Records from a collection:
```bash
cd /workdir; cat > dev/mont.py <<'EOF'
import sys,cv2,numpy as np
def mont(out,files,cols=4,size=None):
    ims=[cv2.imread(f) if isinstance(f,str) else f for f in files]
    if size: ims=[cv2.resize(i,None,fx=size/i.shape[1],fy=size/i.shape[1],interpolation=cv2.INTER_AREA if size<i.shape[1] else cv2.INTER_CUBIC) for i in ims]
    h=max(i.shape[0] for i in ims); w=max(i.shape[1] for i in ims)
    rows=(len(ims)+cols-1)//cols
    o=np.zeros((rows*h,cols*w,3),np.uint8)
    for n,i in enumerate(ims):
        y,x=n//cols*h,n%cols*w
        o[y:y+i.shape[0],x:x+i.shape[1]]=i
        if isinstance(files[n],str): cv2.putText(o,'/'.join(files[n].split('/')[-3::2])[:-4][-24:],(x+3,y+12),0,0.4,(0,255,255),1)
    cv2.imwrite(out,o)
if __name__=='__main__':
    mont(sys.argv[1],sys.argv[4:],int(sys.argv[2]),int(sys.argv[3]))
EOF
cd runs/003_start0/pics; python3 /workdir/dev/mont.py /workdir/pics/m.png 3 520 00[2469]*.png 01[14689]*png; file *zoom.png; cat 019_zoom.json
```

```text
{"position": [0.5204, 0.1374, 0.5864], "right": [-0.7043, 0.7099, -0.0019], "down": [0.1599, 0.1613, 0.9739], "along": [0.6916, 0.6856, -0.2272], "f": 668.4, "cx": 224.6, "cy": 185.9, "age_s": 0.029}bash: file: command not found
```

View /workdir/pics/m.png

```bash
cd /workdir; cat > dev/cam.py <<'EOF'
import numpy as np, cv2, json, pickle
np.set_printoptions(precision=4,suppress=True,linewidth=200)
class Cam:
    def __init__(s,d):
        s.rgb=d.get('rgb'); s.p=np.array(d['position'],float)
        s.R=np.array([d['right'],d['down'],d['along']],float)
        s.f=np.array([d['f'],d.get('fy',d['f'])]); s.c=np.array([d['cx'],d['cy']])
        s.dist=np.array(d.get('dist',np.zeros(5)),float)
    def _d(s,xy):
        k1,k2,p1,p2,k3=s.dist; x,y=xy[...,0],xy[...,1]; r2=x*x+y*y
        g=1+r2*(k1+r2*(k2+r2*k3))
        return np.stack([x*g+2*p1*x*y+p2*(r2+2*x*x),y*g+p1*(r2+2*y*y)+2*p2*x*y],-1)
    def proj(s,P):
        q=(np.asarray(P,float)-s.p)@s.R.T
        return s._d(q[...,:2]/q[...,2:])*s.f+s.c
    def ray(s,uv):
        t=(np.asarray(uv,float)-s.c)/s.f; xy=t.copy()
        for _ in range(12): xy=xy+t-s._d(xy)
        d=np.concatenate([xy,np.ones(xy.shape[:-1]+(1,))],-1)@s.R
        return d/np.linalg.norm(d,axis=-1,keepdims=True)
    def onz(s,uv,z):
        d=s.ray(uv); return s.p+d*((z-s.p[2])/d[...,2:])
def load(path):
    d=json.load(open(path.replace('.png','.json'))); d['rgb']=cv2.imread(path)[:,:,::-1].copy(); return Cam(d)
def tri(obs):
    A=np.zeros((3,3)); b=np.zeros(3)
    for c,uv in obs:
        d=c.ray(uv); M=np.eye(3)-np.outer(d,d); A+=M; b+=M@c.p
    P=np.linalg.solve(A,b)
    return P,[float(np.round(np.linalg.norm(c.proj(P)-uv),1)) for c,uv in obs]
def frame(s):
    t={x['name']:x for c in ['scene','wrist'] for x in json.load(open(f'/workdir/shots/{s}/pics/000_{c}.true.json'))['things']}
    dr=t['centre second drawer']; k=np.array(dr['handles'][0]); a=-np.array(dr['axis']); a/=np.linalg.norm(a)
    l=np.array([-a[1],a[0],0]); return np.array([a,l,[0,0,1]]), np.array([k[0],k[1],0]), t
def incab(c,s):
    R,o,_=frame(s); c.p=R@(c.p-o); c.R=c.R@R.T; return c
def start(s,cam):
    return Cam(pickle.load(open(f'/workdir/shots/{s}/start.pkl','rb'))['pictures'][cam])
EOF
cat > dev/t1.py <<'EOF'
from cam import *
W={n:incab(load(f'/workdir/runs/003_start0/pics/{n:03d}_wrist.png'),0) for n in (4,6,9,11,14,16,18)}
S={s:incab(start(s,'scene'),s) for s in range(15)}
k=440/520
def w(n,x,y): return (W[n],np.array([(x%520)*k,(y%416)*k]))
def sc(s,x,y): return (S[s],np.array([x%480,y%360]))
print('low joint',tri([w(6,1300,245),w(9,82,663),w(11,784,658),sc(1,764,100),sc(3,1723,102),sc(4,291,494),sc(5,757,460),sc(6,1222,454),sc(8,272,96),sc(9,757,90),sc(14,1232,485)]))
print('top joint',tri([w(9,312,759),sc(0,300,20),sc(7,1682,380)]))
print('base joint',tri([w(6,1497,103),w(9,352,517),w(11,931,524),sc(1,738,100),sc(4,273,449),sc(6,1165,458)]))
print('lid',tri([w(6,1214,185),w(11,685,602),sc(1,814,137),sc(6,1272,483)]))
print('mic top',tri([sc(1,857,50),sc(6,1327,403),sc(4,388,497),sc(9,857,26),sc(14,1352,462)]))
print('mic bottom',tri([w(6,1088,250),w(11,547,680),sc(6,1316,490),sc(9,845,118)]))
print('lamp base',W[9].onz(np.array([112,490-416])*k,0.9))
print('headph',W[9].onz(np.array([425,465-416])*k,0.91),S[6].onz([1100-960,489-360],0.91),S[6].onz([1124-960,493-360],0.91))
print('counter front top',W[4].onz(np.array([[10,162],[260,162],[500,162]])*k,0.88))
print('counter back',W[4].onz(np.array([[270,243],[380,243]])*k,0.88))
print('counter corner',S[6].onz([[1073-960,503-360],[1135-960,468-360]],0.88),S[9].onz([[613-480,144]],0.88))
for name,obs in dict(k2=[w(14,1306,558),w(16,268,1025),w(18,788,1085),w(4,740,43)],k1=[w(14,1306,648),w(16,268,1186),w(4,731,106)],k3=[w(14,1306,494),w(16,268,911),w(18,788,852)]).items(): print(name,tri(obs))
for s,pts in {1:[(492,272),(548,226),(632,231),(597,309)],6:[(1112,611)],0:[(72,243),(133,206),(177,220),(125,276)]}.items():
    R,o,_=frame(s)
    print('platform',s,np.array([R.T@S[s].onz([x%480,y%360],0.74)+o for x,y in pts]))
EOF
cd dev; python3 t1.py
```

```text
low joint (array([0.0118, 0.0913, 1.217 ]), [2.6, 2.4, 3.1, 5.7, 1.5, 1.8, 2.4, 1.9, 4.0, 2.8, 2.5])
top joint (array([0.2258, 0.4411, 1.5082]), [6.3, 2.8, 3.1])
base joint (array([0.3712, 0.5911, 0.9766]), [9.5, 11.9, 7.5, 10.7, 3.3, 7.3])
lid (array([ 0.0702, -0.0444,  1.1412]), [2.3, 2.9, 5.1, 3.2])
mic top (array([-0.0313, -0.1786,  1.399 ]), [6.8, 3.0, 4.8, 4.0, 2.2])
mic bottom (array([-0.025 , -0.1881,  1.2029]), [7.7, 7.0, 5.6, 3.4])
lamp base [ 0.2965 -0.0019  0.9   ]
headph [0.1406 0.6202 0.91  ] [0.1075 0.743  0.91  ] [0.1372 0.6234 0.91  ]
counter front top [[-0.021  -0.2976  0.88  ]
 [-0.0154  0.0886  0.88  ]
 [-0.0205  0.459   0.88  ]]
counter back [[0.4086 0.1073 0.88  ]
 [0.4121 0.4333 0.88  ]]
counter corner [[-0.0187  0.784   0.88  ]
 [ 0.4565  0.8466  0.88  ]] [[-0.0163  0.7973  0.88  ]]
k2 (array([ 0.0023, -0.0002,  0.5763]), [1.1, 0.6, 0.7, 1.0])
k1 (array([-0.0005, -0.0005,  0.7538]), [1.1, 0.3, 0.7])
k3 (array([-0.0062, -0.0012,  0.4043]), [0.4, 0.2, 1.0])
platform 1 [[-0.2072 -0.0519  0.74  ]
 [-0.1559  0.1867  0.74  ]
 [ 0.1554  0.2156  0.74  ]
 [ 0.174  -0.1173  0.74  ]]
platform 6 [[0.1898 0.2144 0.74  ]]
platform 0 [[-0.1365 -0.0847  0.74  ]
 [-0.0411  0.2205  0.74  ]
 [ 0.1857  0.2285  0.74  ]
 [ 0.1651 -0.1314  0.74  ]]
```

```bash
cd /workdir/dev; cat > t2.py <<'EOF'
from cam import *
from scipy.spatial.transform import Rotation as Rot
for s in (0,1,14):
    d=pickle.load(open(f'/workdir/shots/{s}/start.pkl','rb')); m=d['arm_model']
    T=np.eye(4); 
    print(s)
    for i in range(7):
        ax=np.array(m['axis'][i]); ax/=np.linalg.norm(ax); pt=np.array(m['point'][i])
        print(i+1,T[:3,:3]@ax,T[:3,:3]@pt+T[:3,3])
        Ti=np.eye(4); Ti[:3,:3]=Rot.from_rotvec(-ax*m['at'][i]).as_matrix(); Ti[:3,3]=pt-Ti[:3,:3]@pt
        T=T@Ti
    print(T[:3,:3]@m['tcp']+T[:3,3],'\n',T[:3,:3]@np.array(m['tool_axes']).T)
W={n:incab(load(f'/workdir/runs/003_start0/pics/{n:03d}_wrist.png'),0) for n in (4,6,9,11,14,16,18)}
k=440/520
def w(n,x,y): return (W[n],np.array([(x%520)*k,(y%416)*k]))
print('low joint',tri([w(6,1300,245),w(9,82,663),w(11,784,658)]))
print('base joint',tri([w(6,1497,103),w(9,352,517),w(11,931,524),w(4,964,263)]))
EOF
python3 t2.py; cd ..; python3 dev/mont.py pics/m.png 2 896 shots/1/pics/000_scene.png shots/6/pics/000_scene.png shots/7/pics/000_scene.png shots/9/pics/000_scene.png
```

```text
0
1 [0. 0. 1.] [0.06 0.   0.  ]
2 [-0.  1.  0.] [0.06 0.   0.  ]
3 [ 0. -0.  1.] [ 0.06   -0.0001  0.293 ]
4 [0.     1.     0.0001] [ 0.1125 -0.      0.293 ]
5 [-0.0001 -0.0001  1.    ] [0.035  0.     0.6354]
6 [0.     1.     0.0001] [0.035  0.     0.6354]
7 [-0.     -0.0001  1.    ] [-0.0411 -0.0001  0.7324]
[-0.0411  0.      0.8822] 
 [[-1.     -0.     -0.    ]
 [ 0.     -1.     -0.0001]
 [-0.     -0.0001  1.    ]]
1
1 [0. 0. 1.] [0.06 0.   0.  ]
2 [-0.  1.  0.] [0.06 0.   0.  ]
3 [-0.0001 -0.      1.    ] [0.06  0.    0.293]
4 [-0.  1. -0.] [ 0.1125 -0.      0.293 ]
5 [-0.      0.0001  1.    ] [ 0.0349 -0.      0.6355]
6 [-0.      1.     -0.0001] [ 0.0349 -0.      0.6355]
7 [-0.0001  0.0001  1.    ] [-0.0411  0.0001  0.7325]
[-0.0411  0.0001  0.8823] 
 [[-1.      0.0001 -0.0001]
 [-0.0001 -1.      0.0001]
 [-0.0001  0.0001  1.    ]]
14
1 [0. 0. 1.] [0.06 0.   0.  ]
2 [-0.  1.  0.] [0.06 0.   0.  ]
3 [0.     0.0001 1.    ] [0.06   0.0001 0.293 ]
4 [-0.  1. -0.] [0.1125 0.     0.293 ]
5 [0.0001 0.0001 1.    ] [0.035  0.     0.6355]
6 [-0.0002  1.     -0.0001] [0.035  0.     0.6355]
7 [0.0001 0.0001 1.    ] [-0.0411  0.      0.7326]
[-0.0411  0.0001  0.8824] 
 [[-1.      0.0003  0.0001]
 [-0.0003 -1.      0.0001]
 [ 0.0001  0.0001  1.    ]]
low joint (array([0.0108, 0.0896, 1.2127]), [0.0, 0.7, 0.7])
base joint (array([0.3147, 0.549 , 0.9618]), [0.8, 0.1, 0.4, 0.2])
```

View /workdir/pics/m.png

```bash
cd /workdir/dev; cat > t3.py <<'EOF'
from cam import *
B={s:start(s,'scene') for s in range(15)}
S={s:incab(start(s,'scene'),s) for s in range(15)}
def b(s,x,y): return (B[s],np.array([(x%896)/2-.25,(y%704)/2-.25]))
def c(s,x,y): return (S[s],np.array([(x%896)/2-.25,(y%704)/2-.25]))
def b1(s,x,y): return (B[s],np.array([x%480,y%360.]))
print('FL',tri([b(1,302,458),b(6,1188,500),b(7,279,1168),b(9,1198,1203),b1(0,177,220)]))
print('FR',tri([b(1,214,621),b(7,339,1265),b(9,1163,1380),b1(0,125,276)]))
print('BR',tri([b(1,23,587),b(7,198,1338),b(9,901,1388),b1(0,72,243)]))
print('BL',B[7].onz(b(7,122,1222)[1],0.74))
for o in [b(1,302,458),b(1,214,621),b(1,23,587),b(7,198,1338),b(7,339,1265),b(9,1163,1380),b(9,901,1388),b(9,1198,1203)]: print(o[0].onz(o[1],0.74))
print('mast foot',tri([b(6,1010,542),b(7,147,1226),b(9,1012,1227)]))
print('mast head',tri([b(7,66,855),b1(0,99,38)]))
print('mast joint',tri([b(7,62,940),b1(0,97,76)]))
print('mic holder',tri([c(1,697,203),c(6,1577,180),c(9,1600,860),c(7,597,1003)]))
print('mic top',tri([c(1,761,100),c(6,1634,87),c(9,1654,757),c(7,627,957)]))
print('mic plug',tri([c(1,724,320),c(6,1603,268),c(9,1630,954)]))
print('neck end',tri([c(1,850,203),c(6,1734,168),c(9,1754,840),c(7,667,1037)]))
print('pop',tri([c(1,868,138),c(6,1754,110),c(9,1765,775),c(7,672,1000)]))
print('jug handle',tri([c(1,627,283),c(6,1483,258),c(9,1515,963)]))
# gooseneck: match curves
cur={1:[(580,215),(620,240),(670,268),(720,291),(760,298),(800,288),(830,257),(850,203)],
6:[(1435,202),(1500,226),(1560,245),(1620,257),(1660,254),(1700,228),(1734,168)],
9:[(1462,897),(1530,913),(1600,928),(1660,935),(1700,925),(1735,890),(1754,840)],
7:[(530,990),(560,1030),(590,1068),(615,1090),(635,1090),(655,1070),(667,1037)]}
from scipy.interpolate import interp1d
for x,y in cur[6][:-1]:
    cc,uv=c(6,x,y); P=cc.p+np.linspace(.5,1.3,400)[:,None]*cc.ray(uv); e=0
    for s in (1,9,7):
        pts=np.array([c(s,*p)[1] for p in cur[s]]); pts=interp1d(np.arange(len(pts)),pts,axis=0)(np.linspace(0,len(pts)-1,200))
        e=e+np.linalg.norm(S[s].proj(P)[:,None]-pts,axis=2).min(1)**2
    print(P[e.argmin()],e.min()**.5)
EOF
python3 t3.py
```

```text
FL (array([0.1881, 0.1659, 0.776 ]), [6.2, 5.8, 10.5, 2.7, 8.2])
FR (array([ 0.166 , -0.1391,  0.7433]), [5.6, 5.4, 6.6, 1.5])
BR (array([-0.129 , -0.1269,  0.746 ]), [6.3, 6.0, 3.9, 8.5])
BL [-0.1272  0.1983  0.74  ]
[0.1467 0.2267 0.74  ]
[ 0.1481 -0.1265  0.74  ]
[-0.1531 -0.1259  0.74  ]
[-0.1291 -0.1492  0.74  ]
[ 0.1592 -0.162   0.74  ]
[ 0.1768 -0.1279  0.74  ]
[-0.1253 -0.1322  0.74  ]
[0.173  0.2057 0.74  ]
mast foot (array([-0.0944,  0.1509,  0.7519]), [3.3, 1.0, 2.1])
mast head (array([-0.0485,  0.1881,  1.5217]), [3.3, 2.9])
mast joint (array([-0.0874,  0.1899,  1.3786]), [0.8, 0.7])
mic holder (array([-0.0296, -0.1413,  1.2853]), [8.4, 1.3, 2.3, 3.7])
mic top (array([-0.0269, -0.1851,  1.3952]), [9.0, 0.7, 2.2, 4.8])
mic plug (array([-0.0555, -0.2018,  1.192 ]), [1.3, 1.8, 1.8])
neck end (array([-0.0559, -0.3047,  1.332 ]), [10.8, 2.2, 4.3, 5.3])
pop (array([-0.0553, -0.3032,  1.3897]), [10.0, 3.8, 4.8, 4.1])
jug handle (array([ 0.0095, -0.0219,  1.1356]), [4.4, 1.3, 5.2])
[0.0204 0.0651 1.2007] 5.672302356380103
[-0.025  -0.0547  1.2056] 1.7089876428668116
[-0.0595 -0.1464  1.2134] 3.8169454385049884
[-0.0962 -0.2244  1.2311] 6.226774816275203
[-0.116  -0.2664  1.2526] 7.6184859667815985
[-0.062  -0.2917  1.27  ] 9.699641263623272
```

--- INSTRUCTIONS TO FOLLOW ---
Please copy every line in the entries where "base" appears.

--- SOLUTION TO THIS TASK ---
print('base joint',tri([w(6,1497,103),w(9,352,517),w(11,931,524),sc(1,738,100),sc(4,273,449),sc(6,1165,458)]))
print('lamp base',W[9].onz(np.array([112,490-416])*k,0.9))
base joint (array([0.3712, 0.5911, 0.9766]), [9.5, 11.9, 7.5, 10.7, 3.3, 7.3])
lamp base [ 0.2965 -0.0019  0.9   ]
print('base joint',tri([w(6,1497,103),w(9,352,517),w(11,931,524),w(4,964,263)]))
base joint (array([0.3147, 0.549 , 0.9618]), [0.8, 0.1, 0.4, 0.2])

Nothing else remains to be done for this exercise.